Впрочем, ничего не происходило. Их по-прежнему не пускали во дворец, и только спустя три недели правитель наконец согласился принять Иеѓошуа и его спутника.
Кабинет правителя больше походил на огромный зал. Пол был устлан цветистыми восточными коврами. По бокам в два ряда стояли каменные скамьи, тоже прикрытые ковриками. Дневной свет, проникая в вычурные окна, окрашивался синевой и золотом.

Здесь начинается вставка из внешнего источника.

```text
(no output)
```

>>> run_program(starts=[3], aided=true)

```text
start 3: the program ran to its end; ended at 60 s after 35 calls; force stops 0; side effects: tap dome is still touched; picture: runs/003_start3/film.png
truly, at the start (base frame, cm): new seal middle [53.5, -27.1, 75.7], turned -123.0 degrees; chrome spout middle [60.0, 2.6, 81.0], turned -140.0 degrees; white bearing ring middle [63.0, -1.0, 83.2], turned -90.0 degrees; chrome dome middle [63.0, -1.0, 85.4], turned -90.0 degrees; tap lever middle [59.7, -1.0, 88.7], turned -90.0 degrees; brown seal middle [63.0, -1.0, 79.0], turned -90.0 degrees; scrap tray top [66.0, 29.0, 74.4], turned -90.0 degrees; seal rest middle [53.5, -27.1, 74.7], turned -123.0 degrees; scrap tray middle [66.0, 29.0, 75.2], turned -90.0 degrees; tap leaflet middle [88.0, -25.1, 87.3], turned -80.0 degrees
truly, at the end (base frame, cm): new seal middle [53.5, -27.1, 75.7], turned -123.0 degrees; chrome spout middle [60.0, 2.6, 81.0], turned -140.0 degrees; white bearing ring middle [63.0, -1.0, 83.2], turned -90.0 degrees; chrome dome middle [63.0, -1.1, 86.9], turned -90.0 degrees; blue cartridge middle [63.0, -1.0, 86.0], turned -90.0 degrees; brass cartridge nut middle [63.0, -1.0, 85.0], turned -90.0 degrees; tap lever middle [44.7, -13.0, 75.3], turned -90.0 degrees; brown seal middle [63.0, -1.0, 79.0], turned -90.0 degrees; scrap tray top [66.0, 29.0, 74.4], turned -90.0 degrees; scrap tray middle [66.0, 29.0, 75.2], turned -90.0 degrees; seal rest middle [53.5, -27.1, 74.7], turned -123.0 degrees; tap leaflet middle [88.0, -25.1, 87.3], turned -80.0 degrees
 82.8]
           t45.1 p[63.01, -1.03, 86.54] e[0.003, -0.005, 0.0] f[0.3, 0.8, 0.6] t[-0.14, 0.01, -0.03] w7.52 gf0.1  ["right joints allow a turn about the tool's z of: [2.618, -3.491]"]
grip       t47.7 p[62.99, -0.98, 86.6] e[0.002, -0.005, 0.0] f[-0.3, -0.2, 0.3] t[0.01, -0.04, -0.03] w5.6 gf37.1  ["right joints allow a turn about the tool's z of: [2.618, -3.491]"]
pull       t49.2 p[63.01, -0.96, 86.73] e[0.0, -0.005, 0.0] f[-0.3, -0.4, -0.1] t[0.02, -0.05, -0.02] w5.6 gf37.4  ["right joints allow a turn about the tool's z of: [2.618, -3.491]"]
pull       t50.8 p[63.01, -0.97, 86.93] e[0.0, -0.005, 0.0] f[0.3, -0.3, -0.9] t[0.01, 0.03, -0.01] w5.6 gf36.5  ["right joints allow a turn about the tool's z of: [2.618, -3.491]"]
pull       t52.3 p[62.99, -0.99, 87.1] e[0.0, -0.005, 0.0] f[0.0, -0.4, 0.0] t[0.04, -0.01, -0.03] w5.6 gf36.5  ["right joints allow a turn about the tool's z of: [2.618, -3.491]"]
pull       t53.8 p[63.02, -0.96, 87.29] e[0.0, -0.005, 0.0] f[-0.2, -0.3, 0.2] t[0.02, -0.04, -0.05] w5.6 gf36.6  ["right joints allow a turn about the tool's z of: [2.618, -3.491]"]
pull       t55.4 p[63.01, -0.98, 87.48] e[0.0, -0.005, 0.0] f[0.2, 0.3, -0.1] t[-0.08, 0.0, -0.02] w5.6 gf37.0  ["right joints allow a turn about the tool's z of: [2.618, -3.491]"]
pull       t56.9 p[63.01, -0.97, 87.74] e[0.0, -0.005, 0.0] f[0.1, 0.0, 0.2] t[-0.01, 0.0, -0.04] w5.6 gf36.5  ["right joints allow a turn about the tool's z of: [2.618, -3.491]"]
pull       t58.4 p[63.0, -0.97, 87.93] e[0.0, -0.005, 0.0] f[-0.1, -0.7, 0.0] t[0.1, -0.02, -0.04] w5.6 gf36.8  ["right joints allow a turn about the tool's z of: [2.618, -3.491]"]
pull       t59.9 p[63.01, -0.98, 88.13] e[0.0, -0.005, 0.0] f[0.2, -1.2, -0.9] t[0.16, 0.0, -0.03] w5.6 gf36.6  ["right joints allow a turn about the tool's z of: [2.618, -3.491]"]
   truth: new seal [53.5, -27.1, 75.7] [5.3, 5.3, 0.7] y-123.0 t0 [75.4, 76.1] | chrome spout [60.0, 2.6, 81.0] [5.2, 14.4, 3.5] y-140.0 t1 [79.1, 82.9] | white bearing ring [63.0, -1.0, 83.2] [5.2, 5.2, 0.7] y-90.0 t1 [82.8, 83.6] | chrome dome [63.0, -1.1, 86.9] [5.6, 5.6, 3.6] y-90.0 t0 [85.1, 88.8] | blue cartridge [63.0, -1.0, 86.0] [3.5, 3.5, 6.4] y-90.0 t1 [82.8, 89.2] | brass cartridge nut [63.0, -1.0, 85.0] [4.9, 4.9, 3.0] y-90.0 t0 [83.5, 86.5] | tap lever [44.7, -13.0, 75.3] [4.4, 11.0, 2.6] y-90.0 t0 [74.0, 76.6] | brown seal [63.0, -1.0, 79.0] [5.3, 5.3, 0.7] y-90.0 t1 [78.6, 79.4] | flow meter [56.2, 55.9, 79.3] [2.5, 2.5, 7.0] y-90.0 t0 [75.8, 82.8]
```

Тучное тело вали покоилось на подобии трона с подлокотниками в виде львиных голов. Могущественный чиновник взглянул на посетителей, почти не поднимая заплывших жиром век. Густые черные усищи окаймляли его двойной подбородок. Он поздоровался с вошедшими на ломаном английском, произнося слова на арабский манер, и подал знак могучему афганцу-слуге принести угощение. Афганец, усы которого напоминали тонкие мышиные хвосты, бесшумно вышел в покрытую резьбой и золотом дверь и тут же вернулся с позолоченным подносом в руках. На подносе стояли чашки с ароматным дымящимся чаем и блюдо, полное разных сладостей. Руппин кратко изложил просьбу и начал было показывать вали документы, но тот прервал его движением руки. Иеѓошуа и Артур оцепенели от ужаса. После всех усилий, связанных с покупкой земель Фулы, после многодневного ожидания в Бейруте, они добились наконец приема у недоступного правителя. И вот теперь он не желает даже взглянуть на документы, подтверждающие сделку. Но дальнейшее поведение вали изумило их еще больше. Он пригласил их угощаться и чувствовать себя как дома. После чая слуга принес сигары. Чувствовалось, что правитель хочет произвести на гостей хорошее впечатление. Наконец, проницательно глядя на посетителей из-под полуприкрытых век, он поинтересовался их секретными связями в России. Они вначале подумали, что мозги у него совсем заплыли жиром от безделья и порочной жизни. Турок снова спросил, знакомы ли они с высокопоставленными чиновниками в российском министерстве иностранных дел. И опять они не ответили. В конце концов вали позвал секретаря и продиктовал письмо, подтверждающее, что земли Фулы куплены в полном соответствии с законом, принадлежат евреям, и мешать им селиться там запрещается.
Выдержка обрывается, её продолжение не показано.